Title: Validation of Spectra and Phase in Sub-1 cm-1 Resolution Sum-Frequency Generation Vibrational Spectroscopy through Internal Heterodyne Phase-Resolved Measurement

Reliably determination of the spectral features and their phases in sum-frequency generation vibrational spectroscopy (SFG-VS) for surfaces with closely overlapping peaks has been a standing issue. Here we present two approaches towards resolving such issue. The first utilizes the high resolution and accurate lineshape from the recently developed sub-wavenumber high resolution broadband SFG-VS (HR-BB-SFG-VS), from which the detail spectral parameters, including relative spectral phases, of overlapping peaks can be determined through reliable spectral fitting. These results are further validated by using the second method that utilizes the azimuthal angle phase dependence of the z-cut α-quartz crystal, a common phase standard, through the spectral interference between the SFG fields of the quartz surface, as the internal phase reference, and the adsorbed molecular layer. Even though this approach is limited to molecular layers that can be transferred or deposited onto the quartz surface, it is simple and straightforward, as it requires only an internal phase standard with a single measurement that is free of phase drifts. More importantly, it provides unambiguous SFG spectral phase information of such surfaces.
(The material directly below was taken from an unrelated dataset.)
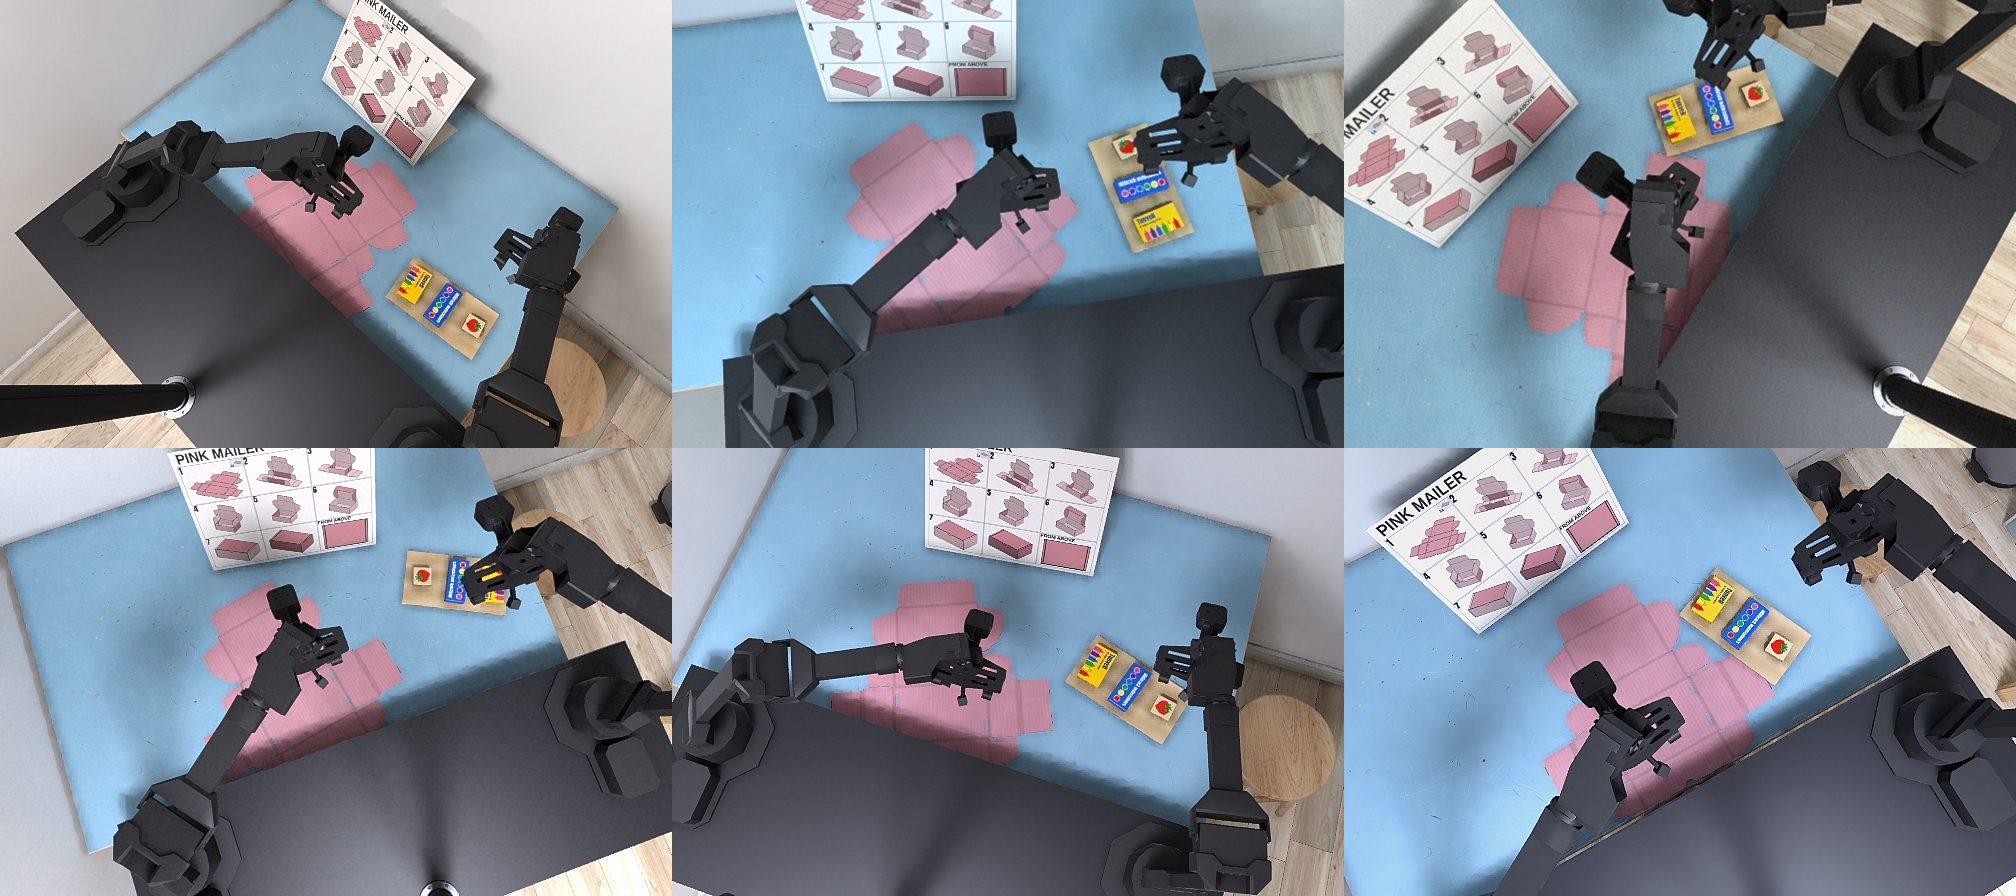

Using this method, the absolute phase of the molecular susceptibility tensors of the CH3, CH2 and chiral C-H groups in different Langmuir-Blodgett (LB) molecular monolayers and drop-cast peptide films are determined. These two approaches are fully consistent with and complement to each other, making both easily applicable tools in SFG-VS studies. More importantly, as the HR-BB-SFG-VS technique can be easily applied to various surfaces and interfaces, such validation of the spectral and phase information from HR-BB-SFG-VS measurement demonstrates it as one most promising tool for interrogating the detailed structure and interactions of complex molecular interfaces.